Com a libertação do ex-deputado pelo Valle de Cauca Sigifredo López concluiu-se a terceira etapa do processo de libertação de seis reféns pelas Farc, operação que teve a importante participação brasileira, através da concessão de helicópteros e logística militar. Pelo que consta, agora só restam 23 reféns militares em poder das Farc. Não há mais políticos detidos. No entanto, há ainda um número que varia de 500 a 700 pessoas, que foram tomadas como reféns para fins de extorsão de dinheiro. Assim, a família que não conseguiu juntar o dinheiro para pagar o resgate não teve o seu familiar de volta.
Esta é uma das faces cruéis dessa nefasta guerrilha que tenta minar a democracia colombiana. O episódio que envolveu o recém libertado deputado López ilustra mais o que é essa ação.
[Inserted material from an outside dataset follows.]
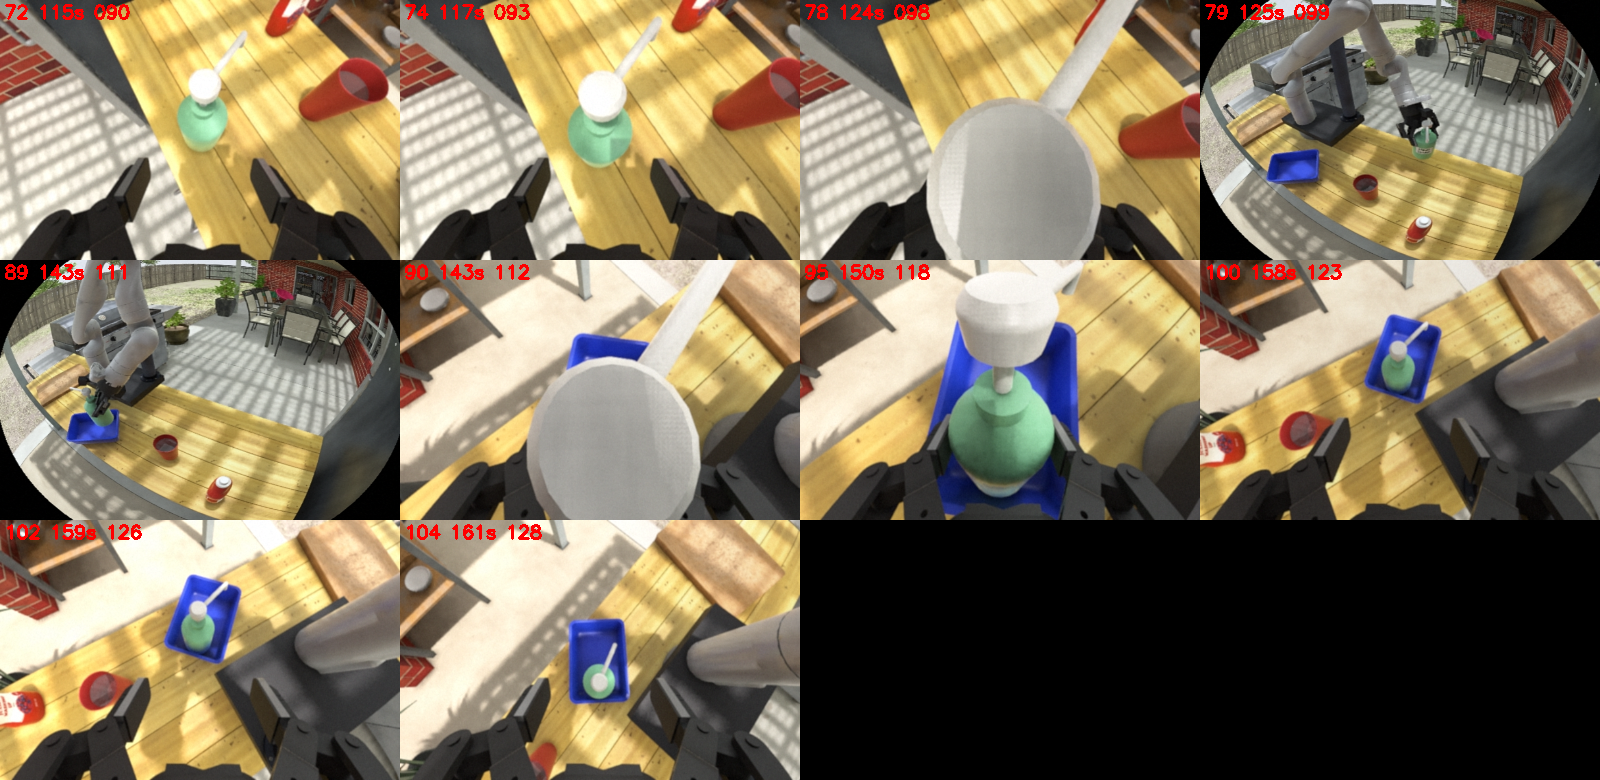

López é o único sobrevivente dos 12 membros da Assembleia departamental de Valle del Cauca sequestrados pelas Farc em 11 de abril de 2002, em um violento ataque à sede da corporação, no centro de Cali, capital departamental.
Nesse dia, um comando das Farc invadiu a assembleia, após assassinar um policial, e fez os deputados regionais acreditarem que se tratava de uma remoção por causa de uma bomba instalada no local. Os políticos foram levados em um ônibus em direção às montanhas que cercam Cali e, ali, foram notificados de que era um sequestro. Em seguida foram levados ao alto da cordilheira, onde, mais tarde, viriam a ser fuzilados.
Os 11 companheiros de López foram assassinados em junho de 2007. Segundo as Farc, em uma troca de tiros, mas as autoridades afirmam que os guerrilheiros os mataram como vingança pela captura, em um combate com o Exército, do líder guerrilheiro que os havia capturado. A entrega dos restos dos legisladores foi outro calvário aos parentes, que conseguiram, por fim, enterrá-los semanas mais tarde em Cali. Sigifredo López conseguiu se salvar porque tinha ficado doente e sido levado a outro acampamento rebelde.
Por aí se percebe o que é a atuação da Farc.